David Hernandez Gets Real in the Remake of his First-Ever single, “I AM”
By Jamie Booth

“So much of what I sang about in my first album still rings true today,” David Hernandez reflects from his home in Los Angeles.  It’s been fifteen years since the singer-songwriter first emerged on the world’s stage in the seventh season of TV’s American Idol and was then scandalized for his work as a male stripper.  “I’ve worked so hard to overcome the traumas of my childhood, and by the grace of God, I have managed to heal so much, but I would be lying if I said that some days weren’t still a struggle.  I think I will always be discovering who I am until my dying day. There’s a beauty in that.”

This month, David Hernandez is out with a re-imagined version of the title track from his first EP.  The single has been shortened to “I AM” and revamped for the modern era.  It still tells the story of David’s turbulent past but also serves as a nod to all that he has been through since hitting the big time.

Can you still relate with that young man who competed on American Idol?
David Hernandez:  Oh yes.  I’m still that same person in a lot of ways, but I was a baby then! I was naïve and had no idea what I was getting into and, rightfully so. I had never been on that major of a platform before. I mean, I had never been on any platform at that point.

You had to be all nerves competing on such a big show.
I remember driving to San Diego for the audition.  I had just parted ways with my very first record label and I had also dropped out of college one year prior to graduating. On top of that, I felt the weight of taking care of my family.   I should have been all nerves, but truthfully, I don’t recall feeling nervous or excited.
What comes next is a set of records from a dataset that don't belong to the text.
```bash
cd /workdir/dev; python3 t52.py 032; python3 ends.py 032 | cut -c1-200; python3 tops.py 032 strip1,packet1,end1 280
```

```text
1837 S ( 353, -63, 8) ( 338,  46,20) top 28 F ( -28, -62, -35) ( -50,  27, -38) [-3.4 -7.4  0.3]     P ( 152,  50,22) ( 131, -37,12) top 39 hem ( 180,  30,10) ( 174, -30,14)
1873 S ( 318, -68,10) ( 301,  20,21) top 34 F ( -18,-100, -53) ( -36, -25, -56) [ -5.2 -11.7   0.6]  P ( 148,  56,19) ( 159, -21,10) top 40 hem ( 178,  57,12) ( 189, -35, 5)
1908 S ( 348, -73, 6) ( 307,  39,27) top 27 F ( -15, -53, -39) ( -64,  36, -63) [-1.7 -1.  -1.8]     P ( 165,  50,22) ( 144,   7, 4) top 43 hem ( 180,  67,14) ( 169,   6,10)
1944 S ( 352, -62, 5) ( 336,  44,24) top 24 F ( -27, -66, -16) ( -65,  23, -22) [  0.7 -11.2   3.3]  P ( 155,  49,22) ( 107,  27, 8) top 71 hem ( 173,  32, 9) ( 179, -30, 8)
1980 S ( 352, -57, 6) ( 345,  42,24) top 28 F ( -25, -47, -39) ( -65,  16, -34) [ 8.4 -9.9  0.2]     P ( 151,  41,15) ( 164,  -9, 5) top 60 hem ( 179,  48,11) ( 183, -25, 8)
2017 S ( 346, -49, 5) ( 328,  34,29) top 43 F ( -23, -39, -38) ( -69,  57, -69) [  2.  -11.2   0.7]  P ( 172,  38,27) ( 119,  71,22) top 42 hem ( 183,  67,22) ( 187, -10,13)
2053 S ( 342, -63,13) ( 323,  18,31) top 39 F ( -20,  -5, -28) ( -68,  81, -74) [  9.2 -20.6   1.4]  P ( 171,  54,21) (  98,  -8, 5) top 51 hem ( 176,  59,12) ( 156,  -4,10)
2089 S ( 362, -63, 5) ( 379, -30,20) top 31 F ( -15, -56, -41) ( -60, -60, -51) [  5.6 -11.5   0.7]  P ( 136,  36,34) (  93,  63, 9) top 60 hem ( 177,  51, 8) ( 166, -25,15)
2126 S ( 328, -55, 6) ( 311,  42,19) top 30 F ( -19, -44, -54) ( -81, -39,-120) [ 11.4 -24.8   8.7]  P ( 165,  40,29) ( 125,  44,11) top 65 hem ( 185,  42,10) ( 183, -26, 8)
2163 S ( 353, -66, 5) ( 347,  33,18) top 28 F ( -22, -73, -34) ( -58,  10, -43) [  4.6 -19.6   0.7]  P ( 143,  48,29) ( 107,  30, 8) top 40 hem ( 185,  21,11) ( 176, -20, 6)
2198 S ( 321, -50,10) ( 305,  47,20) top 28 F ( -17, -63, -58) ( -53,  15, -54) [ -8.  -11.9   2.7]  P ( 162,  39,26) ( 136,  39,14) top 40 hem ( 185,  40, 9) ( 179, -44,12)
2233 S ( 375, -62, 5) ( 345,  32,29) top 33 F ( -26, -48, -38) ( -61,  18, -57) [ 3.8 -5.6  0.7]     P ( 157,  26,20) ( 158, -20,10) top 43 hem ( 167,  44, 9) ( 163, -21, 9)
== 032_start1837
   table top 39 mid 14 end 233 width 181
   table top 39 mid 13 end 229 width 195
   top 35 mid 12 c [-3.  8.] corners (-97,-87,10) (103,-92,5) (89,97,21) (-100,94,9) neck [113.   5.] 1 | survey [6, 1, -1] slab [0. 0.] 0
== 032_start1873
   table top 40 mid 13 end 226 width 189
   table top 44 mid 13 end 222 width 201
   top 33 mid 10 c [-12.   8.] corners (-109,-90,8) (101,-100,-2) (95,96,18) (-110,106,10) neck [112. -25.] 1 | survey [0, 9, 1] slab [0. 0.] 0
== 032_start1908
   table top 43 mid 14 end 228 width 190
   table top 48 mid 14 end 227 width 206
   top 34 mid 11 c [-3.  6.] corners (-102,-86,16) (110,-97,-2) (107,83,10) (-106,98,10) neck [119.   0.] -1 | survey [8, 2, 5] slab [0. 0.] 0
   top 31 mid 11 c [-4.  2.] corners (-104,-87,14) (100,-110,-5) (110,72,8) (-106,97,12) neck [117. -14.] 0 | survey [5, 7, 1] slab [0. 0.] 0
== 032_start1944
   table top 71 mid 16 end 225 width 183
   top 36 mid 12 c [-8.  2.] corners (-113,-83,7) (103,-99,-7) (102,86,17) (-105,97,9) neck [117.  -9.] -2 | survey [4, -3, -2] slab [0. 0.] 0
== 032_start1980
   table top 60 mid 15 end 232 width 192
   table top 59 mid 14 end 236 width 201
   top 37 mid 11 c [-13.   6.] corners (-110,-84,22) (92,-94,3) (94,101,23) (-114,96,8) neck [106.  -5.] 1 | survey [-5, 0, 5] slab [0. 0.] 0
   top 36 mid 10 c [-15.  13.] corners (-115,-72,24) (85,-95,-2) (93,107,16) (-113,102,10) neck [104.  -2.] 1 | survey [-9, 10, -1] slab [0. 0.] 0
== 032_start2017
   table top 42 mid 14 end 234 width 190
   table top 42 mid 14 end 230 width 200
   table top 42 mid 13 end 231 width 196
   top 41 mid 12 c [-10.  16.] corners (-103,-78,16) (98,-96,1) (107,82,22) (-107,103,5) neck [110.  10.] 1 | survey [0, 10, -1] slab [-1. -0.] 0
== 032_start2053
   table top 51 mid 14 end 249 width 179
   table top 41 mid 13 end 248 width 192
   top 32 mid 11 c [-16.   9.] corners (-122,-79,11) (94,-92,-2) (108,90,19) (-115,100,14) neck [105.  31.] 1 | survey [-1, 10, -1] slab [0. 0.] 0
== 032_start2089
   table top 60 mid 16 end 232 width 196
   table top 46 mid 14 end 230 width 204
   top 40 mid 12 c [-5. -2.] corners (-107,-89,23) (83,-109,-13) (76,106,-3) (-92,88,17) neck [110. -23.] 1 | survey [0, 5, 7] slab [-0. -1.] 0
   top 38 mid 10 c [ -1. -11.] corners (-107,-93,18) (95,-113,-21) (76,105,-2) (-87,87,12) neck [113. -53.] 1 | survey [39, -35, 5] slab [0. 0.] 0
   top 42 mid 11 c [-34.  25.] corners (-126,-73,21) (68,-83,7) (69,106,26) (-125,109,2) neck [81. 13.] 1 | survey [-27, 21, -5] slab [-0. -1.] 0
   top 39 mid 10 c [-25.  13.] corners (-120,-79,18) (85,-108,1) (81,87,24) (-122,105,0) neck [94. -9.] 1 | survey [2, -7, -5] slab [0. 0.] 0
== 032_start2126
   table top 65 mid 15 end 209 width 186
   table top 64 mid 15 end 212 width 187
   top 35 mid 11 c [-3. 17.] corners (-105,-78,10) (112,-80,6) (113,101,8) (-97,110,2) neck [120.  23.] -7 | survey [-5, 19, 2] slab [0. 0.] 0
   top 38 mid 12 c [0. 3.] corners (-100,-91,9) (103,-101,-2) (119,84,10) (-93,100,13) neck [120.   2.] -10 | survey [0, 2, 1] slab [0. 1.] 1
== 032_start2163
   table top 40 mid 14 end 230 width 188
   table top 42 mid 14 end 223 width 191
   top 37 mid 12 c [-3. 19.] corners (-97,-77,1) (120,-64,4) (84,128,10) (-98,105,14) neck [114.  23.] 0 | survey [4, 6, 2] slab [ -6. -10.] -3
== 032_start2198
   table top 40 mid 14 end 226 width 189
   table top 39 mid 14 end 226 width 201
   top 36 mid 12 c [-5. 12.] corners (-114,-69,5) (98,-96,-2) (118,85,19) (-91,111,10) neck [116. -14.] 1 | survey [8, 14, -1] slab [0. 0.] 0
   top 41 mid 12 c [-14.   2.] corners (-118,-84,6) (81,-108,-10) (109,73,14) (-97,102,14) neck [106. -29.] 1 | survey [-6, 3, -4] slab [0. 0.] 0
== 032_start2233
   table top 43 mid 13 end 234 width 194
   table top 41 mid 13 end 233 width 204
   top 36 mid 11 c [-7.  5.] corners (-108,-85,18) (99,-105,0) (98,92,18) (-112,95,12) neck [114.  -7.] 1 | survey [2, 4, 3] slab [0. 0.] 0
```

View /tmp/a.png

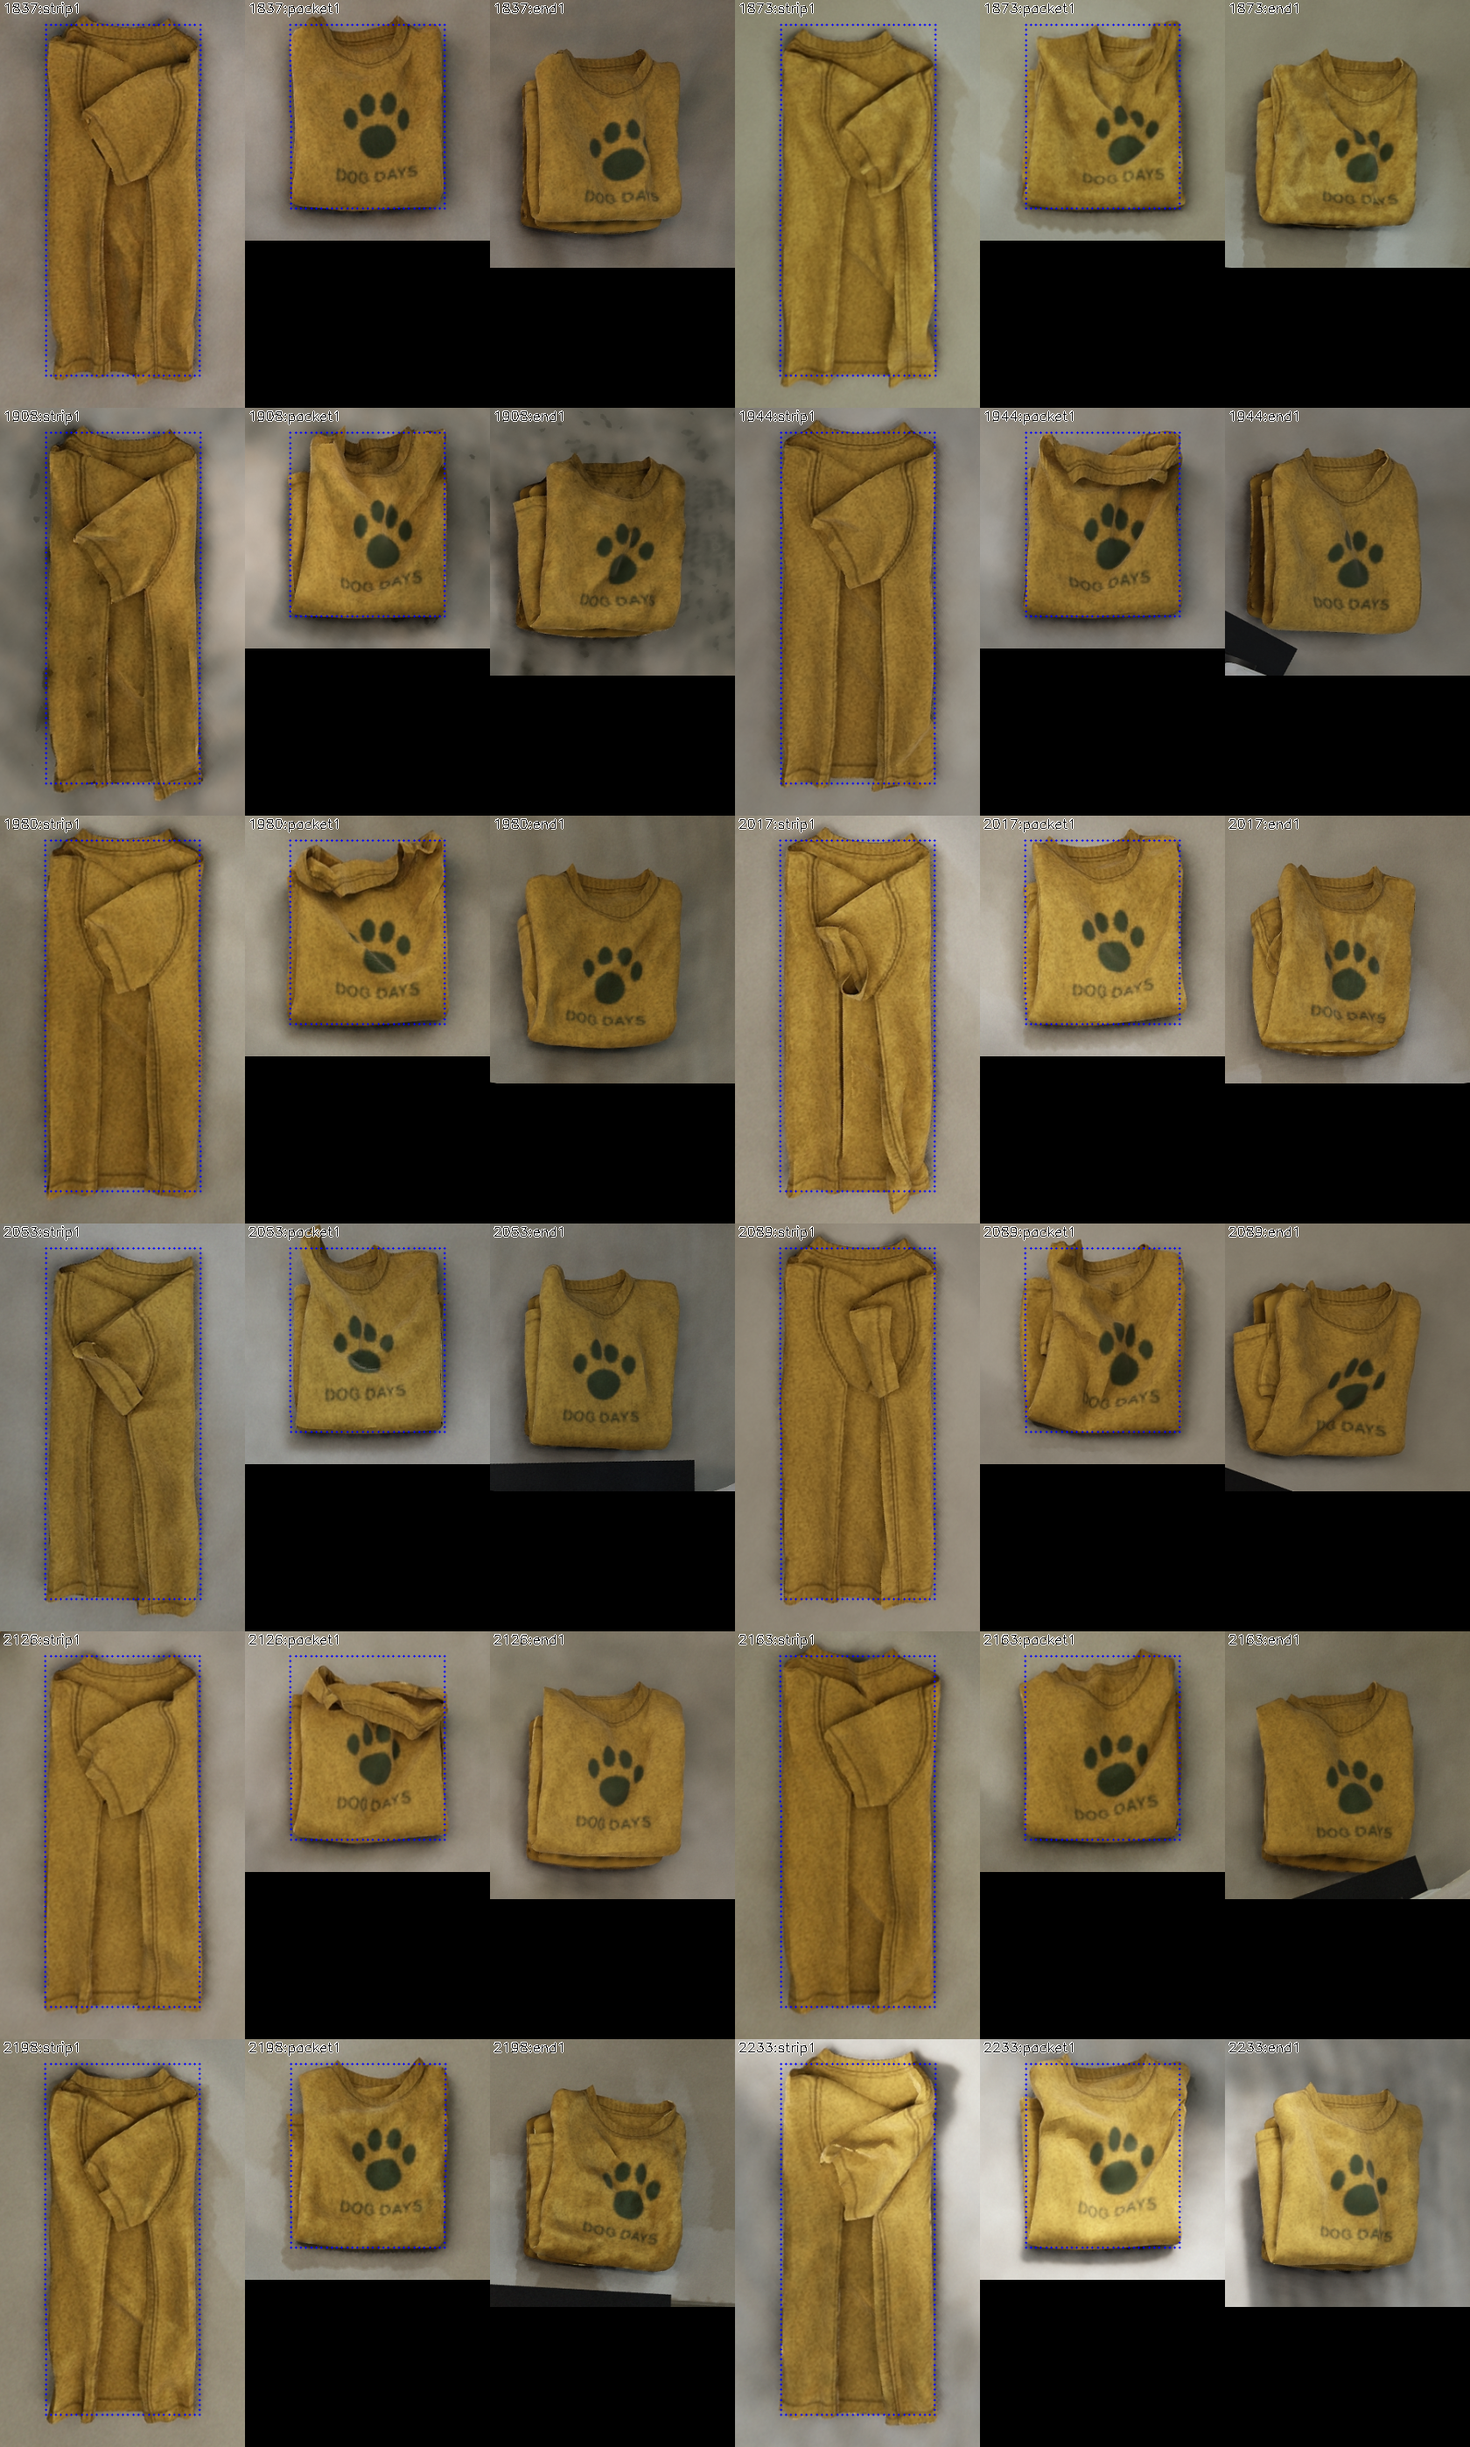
Has fame made life more or less complicated for you? 
At first, it made life way more complicated. I remember TMZ following me around after the scandal of my being a stripper first came out.  It was a crash course in how ruthless the media can be. I can’t really complain though because this is the career I chose.  The alternative would be getting a regular job and never interested me. The real complicated part about fame is that people think that just because you’re famous, you’re rich. That isn’t the case for me. 

Why did you decide to re-release a reimagined version of your first solo single? 
I AM is really special to me, and I think its message is relatable to everyone. Trying to remain true to yourself through all the traumas that life throws your way can be really challenging. I originally re-recorded it just for fun.  I didn’t plan on releasing it or shooting a music video for it. But after hearing the final version, I knew I had to.

Would you say the new version reflects who you are now?
Yes, it pulls away the veil on how it felt to always put up this public persona that everything was OK when in reality, throughout my years in Hollywood, there have been times where I’ve struggled with who I am and where I belong. I’ve made some mistakes and ran in the wrong crowd at times, which made me even more lost in a city full of fake people. But the road always leads back to that little boy with big hopes and dreams who believed in himself when no one else did.

It also reflects on your relationship with your mother. 
Absolutely. My mom was 17 when she gave birth to me. She was a baby raising a baby. Over the years I’ve come to understand the choices she made with the tools that she had. She went through a lot. I remember during a visitation weekend with my dad, when my mom was to drop me off, my stepmom confronted her with friends in the neighborhood and physically assaulted her in front of my sister and me. Seeing that as a child was really damaging.

That’s horrible!
It is.  It was.  I AM takes me back to my roots. It’s special.  I wouldn’t be the person I am today without everything that I went through.  The song is the story of me always trying to do the best that I can. 

What did you learn about yourself in your thirties? 
The end of a relationship isn’t the end of the world.

Aging is hard enough for a gay man… is it even harder being a public person? 
Everyone has something to say about the way you look. Is it hard? Sure. But another thing I learned in my thirties is that people’s opinions don’t matter. The only opinion that matters is how you feel about yourself. 

What is something you enjoy doing in your free time? 
I love waking up on a Saturday and Sunday morning with iced coffee. 

Is there anything you wish you could say to the David from fifteen years ago?

It’s ok to carry tenacity, audacity, discipline and drive, but don’t feel the need to white knuckle things.  Don’t feel pressed for time.  What the universe has for you, won’t miss you.   Work hard to enjoy the short journey called life.